🤖 AI Summary
This study addresses the issue that Bayesian causal discovery methods may erroneously favor graph structures containing spurious edges in the presence of latent confounding, a phenomenon whose underlying mechanism remains poorly understood. Focusing on two-variable linear Gaussian causal models subject to additive latent confounding, this work provides the first quantitative characterization of Bayesian posterior failure: it derives a critical correlation threshold beyond which spurious edges are preferred and reveals that increasing sample size paradoxically lowers this threshold, thereby exacerbating misidentification risk. Through exact posterior computation and graphical score analysis, the authors identify two distinct modes of posterior failure dictated by local graph structure and validate their theoretical predictions across multiple graph configurations.
📝 Abstract
Bayesian causal discovery is widely used for its ability to quantify epistemic uncertainty over directed acyclic graphs (DAGs) through posterior inference. However, its behaviour under latent confounding remains poorly understood, as existing work typically notes that confounding breaks identifiability without characterising how the posterior distribution over DAGs responds.

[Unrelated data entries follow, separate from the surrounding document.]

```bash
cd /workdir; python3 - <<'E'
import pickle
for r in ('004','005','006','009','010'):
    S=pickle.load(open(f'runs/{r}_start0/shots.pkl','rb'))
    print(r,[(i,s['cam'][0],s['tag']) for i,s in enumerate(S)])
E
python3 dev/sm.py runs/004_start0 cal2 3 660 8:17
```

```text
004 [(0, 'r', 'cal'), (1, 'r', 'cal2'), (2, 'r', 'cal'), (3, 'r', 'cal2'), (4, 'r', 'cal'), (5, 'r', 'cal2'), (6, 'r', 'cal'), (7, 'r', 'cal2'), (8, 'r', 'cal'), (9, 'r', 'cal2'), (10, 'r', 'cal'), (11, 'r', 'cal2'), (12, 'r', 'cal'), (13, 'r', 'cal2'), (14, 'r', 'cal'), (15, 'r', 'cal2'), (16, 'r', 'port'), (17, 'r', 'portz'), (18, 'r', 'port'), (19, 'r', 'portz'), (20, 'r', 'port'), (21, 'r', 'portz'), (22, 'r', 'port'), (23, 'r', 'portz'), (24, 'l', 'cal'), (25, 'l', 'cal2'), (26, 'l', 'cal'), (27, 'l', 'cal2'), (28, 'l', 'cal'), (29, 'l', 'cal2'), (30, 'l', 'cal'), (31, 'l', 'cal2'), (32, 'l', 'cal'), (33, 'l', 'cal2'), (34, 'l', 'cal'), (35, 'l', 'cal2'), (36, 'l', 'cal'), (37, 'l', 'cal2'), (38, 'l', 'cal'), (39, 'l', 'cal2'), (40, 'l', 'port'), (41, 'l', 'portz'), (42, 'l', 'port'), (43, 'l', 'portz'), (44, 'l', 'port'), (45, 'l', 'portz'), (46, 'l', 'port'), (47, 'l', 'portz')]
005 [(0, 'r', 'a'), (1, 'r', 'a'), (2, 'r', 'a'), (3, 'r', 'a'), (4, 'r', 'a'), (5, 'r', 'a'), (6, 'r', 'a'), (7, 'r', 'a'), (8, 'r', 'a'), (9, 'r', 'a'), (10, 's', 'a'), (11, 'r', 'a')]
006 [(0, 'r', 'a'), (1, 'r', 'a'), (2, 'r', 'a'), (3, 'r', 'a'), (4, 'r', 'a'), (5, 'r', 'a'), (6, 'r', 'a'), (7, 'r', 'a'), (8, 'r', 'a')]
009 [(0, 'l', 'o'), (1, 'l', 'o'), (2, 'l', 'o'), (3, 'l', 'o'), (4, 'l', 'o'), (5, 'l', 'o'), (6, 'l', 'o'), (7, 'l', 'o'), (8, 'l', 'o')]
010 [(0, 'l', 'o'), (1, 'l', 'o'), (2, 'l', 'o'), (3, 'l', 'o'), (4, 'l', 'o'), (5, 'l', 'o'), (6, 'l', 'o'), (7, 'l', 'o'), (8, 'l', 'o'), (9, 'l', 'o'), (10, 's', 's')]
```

In this work, we analyse posterior behaviour under latent confounding in linear Gaussian causal models, focusing on additive latent confounding between exactly two observed variables. We derive a critical correlation threshold above which the score function favours graphs with a spurious edge between the confounded variables, and show that this threshold decreases with sample size -- more data lowers the correlation required for the spurious edge to be favoured. Beyond this threshold, we characterize two distinct posterior failure regimes determined by the local structure around the confounded variables. Our findings are supported by exact posterior computations on multiple graph structures, demonstrating both the predicted failure regimes.